Ari Parritz, a developer working with Reuter Walton on the Kenton House — 80 units of luxury housing above 12,000 square feet of retail at 695 Grand Ave., where the popular Dixie’s on Grand restaurant was once situated — said marketing a large commercial footprint is tough, given the national downturn of brick-and-mortar retailers. He’s found more promising leads breaking his retail space into smooth, smaller rectangles.


By fall, Parritz expects the longstanding Emmett’s Public House and Saji-Ya Sushi and Japanese Kitchen to reopen their doors in his space, to be joined shortly afterward by two new restaurants or retailers occupying 1,100 square feet and 2,500 square feet at ground level, respectively.

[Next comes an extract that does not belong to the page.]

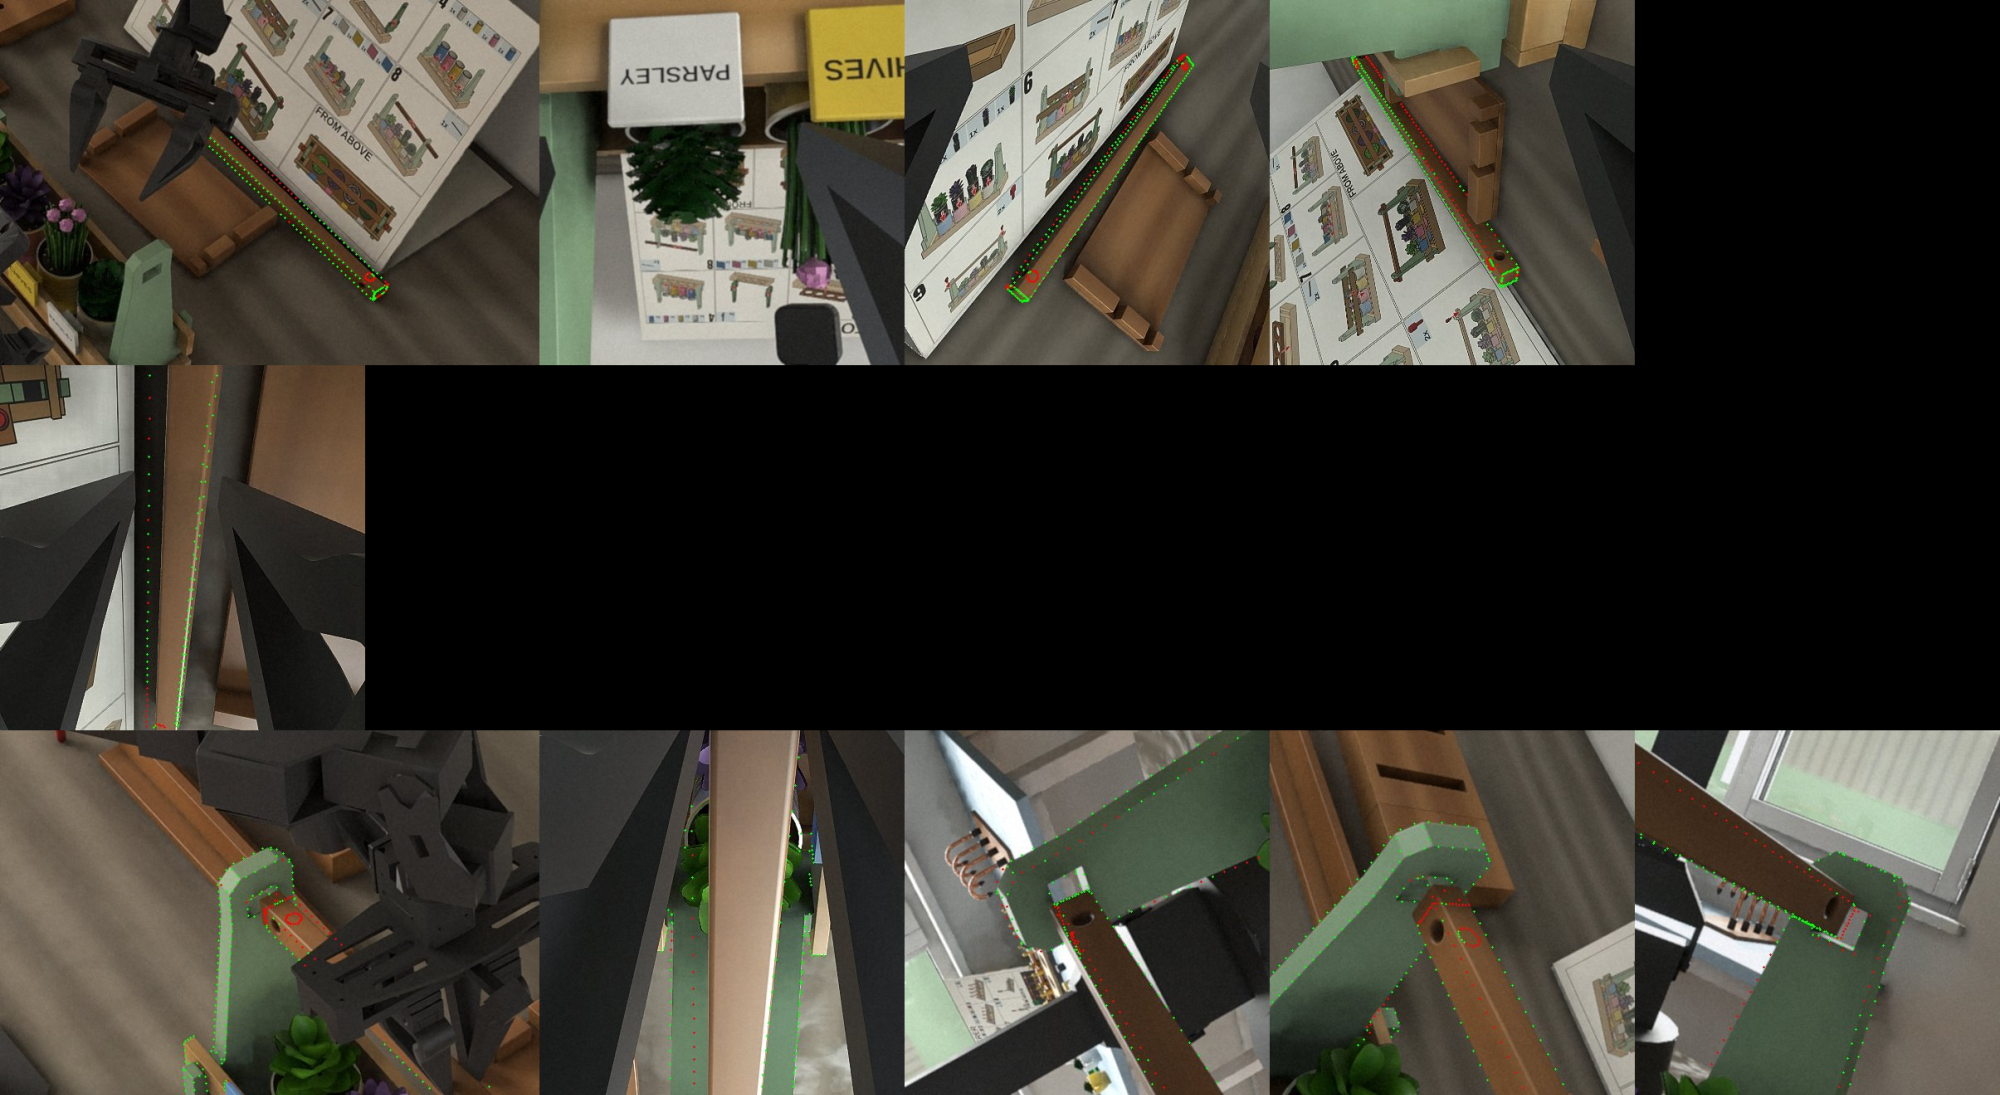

“Those are both substantially smaller than the vacant spaces at Victoria and Milton, and smaller typically means less expensive,” Parritz said. “That’s another way of saying accessible for more retailers that may not have a national brand or national footprint. If they’re only taking 1,100 square feet, the barrier to entry is less than 8,000 square feet.”


The four STRS Ohio retail malls on Grand Avenue are managed by Escom Properties, a Minneapolis-based firm that advertises its Grand Avenue tenants at AGrandExperience.com. Representatives of the firm and their leasing agents did not return calls. STRS Ohio spokesman Dan Minnich said the fund declined to comment.


The Highland Crossing retail center on the 2100 block of Ford Parkway is also managed by Escom Properties, and it’s mostly full, occupied by national chains like Chipotle, Visionworks and SportClips.


A $5 billion loss for STRS Ohio


Like STRS Ohio, major pension funds systems like the California Public Employees’ Retirement System, the California State Teachers’ Retirement System and the Alaska Retirement Management Board have increased their real estate holdings in recent years to offset other investment risks, including volatility in the tech industry.


On its website, STRS Ohio indicates it currently holds $8.9 billion in real estate investments, comprising 10% of its overall investment portfolio by value.


The Ohio Capital Journal reported in March that the retirement system paid out $10 million in bonuses last August — two months before actual losses of $5.3 billion came in for the prior year.


Executive director Bill Neville lost a confidence vote last February when the system’s board deadlocked 5-5. The slide continued the next month. When Silicon Valley Bank failed in March, STRS Ohio issued a statement saying it had invested $27 million with the bank, a massive sum but far less than one-tenth of 1% of the $90 billion that the pension system controls overall.


Still, those losses have drawn increased scrutiny of STRS Ohio’s decision to manage much of its investments in-house, rather than farming out the responsibility to large outside firms, a point raised by the Ohio Retired Teachers Association, a frequent critic of the pension system. Last December, however, the Ohio state auditor said the practice had actually saved substantial sums for the retirement system, which serves some 500,000 teachers.